The American Gas Association estimates that more than 500,000 housing units in the Northeast switched from oil to natural gas for their primary heating fuel between 2000 and 2010. The estimate is based on an AGA report, “Residential Space Heating Changes in the Northeast, 2000-2010,” which was compiled using data from the U.S. Census Bureau’s American Community Survey. AGA said it examined 217 U.S. northeastern counties for changes in home heating fuel and it found that natural gas conversions topped those of all other fuels combined during the decade. Nationwide, consumers who heated their homes with natural gas during the 2011-2012 winter heating season saw average savings of 70% compared to those using heating oil, and more than 32% compared to homes heated with electricity, according to the Energy Information Administration.
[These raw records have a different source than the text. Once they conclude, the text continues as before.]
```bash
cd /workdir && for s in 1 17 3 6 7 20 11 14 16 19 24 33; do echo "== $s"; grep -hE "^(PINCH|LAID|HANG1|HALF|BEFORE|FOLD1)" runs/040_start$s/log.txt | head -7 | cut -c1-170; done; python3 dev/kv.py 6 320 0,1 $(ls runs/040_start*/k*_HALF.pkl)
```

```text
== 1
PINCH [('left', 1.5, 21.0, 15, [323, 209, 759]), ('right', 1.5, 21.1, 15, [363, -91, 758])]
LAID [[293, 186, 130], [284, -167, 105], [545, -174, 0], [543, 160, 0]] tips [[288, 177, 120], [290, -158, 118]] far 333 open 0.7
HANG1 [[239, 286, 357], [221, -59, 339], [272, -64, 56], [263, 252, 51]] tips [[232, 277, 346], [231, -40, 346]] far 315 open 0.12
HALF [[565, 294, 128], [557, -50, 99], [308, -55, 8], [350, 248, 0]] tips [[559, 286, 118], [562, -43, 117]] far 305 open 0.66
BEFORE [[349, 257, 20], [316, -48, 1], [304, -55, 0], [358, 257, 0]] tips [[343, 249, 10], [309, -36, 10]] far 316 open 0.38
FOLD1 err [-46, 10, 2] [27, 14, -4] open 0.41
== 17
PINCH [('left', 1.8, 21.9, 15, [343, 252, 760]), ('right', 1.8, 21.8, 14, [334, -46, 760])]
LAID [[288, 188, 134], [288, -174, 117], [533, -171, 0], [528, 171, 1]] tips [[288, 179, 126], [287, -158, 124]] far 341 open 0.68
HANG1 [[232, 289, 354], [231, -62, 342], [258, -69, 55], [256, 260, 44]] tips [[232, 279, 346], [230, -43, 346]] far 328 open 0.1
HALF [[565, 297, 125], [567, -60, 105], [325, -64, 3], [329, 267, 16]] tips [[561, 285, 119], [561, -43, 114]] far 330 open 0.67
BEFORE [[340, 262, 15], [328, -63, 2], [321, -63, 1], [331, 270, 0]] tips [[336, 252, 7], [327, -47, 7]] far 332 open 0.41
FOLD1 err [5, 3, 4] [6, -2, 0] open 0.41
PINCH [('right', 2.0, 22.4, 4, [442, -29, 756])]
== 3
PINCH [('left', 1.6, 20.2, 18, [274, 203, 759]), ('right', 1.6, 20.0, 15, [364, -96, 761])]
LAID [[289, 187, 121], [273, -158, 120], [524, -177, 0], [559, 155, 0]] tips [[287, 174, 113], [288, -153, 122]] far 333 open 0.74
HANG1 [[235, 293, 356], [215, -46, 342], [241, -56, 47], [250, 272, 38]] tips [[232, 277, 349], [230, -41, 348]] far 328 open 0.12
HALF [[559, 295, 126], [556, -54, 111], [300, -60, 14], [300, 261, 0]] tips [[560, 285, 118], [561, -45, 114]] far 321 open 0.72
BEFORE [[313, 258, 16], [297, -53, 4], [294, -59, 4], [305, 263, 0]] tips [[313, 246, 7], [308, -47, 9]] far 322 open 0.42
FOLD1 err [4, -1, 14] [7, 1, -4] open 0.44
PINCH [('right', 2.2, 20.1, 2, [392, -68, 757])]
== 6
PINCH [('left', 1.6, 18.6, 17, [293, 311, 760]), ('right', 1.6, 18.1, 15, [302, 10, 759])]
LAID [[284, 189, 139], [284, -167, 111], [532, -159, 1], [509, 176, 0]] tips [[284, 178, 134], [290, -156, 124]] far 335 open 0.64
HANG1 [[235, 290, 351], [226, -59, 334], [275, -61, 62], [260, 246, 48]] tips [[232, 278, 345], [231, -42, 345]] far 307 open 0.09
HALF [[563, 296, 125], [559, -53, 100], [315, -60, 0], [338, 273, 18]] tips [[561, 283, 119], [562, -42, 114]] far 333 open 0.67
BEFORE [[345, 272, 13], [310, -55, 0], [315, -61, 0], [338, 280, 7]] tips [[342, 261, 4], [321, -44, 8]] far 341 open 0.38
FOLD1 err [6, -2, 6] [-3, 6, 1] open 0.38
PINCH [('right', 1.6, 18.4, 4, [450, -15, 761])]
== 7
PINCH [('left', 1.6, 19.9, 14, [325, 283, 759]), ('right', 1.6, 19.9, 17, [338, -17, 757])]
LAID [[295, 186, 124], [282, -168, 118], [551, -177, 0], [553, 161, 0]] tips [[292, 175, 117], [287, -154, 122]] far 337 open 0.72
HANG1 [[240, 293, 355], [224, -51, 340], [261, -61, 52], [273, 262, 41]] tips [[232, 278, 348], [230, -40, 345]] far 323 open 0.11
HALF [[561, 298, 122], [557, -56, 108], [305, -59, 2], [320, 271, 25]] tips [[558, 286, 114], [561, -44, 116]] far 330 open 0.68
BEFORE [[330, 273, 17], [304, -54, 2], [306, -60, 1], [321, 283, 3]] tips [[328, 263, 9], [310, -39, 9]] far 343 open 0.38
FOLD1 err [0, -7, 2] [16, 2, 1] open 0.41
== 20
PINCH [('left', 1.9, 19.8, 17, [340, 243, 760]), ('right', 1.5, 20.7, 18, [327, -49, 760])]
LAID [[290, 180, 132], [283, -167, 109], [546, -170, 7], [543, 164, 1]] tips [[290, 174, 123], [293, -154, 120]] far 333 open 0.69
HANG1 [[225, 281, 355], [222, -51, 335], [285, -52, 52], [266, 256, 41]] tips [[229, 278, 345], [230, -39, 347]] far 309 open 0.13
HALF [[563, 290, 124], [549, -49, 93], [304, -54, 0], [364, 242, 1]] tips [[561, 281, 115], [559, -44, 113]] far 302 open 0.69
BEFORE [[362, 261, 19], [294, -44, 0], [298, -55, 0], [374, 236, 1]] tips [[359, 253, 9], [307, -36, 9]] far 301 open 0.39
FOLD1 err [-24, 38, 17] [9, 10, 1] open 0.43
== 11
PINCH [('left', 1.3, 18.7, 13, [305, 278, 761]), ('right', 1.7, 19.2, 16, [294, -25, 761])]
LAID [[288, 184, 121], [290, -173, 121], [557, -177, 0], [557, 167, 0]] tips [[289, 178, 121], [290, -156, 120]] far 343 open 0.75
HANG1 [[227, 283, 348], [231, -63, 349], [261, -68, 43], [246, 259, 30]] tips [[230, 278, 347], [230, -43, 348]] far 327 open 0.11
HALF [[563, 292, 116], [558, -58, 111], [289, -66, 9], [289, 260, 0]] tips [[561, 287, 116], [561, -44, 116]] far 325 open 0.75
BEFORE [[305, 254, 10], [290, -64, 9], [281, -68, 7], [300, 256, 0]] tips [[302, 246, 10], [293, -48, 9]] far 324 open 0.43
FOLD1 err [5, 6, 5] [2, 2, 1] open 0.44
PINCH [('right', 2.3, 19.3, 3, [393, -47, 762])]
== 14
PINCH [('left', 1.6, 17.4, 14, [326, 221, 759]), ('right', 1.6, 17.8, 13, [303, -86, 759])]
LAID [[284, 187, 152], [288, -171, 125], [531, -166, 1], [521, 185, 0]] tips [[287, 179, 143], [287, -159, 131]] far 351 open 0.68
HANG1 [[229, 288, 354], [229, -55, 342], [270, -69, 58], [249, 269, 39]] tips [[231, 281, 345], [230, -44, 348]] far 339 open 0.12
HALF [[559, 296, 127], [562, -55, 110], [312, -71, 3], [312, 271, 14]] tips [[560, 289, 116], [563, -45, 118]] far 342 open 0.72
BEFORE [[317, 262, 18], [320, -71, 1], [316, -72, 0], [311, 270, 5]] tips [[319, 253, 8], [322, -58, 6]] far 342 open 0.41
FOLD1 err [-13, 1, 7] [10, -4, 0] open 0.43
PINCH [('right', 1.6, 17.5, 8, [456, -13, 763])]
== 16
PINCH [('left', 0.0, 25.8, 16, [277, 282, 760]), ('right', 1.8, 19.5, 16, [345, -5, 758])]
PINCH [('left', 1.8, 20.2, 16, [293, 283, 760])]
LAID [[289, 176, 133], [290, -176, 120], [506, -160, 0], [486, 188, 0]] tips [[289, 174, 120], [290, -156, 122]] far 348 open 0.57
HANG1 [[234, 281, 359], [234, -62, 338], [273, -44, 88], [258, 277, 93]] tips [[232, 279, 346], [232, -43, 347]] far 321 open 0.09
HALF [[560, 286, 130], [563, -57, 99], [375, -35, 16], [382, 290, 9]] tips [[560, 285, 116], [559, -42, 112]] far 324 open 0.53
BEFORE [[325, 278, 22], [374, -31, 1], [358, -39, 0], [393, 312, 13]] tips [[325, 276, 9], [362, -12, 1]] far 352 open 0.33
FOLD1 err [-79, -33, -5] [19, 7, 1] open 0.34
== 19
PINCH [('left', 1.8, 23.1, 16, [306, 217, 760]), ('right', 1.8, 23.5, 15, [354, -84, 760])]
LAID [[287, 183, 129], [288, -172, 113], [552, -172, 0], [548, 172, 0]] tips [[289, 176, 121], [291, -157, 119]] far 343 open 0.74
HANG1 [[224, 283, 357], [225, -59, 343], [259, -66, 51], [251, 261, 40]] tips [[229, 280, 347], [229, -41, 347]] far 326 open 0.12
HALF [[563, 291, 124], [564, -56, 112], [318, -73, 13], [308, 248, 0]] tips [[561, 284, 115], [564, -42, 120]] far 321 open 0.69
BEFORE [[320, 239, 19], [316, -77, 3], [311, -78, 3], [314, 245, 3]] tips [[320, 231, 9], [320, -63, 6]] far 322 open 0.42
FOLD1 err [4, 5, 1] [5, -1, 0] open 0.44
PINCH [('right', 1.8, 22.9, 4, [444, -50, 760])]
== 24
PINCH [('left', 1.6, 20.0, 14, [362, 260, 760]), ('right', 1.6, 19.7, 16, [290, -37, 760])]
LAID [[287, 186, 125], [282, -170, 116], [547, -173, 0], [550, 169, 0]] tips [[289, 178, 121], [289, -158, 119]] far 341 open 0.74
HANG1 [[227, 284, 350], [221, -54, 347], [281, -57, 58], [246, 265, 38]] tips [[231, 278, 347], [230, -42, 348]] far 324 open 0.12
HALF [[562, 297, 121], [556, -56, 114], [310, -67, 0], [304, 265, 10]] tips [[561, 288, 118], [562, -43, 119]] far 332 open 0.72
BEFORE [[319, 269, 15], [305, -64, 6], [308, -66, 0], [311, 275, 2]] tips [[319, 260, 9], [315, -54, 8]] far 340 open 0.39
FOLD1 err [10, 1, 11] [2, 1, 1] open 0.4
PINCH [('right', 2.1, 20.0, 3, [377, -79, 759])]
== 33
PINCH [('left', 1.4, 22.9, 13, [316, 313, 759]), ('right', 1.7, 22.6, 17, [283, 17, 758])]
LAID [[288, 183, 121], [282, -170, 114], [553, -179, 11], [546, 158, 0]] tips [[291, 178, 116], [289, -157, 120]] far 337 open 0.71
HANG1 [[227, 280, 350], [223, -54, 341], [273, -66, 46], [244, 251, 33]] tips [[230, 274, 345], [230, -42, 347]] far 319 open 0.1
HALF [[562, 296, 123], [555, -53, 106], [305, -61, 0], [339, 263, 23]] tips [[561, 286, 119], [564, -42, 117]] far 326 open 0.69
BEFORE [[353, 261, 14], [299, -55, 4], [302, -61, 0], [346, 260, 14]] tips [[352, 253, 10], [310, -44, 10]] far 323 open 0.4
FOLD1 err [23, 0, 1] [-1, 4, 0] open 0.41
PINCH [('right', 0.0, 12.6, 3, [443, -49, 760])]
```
The New Mexico Oil and Gas Conservation Commission has revised rules for disposing drilling waste that were endorsed by the New Mexico Oil and Gas Association. The rules clarify parts of the 2009 pit rule, and there are also provisions that “govern a type of pit that previously was unrecognized by the state rule: the multi-well fluid management pit,” the document said. “The pit rule is a regulatory system that addresses permitting, siting, closure methods, operation, design and construction, reclamation, re-vegetation and constituent level standards.”
Western Gas Partners LP has exercised an option to acquire a 25% interest in a joint venture with Enterprise Products Partners LP to own two fractionation trains (Trains 7 and 8) being constructed in Mont Belvieu, TX. The trains, scheduled to begin service later this year, would be operated by Enterprise. Western, formed by Anadarko Petroleum Corp., also plans to begin constructing a second cryogenic processing train at its Lancaster plant in the Denver-Julesburg Basin with capacity of 300 MMcf/d and throughput of 200 MMcf/d that would begin operating in early 2015.
California lawmakers are considering AB 177 that would mandate a 51% renewable goal by 2030, more stringent than the statutory renewable portfolio standard of 33% by 2020. The bill, authored by Assemblymember V. Manuel Perez, gives lawmakers time to dissect the details, followed by possible passage in 2014. The California Energy Commission has approved rules for public-sector utilities to meet the current 33% RPS standard, which are “critical to reduce our emissions and secure environmental benefits,” said Chair Robert Weisenmiller.
Piedmont Natural Gas will solicit bids for asset management services and gas supply beginning Nov. 1 for North Carolina, South Carolina and Tennessee operations. The utility has a total system throughput of more than 250 Bcf/year, with firm transportation contracts on multiple pipelines. Piedmont will seek asset management services, seasonal, and year-round supply for contract terms yet to be determined. Contact Keith Maust at (704) 731-4901, or Sarah Stabley at (704) 731-4907.
Enbridge Energy Partners LP (EEP) has launched an initial public offering of Midcoast Energy Partners LP, a proposed master limited partnership whose initial asset is to consist of an about 40% interest in EEP’s natural gas and natural gas liquids midstream business in Texas and Oklahoma, as well as logistics and marketing assets located in the southeastern United States. The company would be headquartered in Houston.
Oilfield services provider Flowserve Corp. plans to relocate some of its pump division operations from New Jersey to Hanover Township in Pennsylvania. Pennsylvania Gov. Tom Corbett said Flowserve plans to sign a 10-year lease and invest more than $1.5 million in the new facility. The company received a $310,000 grant through the state Department of Community and Economic Development and it plans to create 124 jobs within the next three years.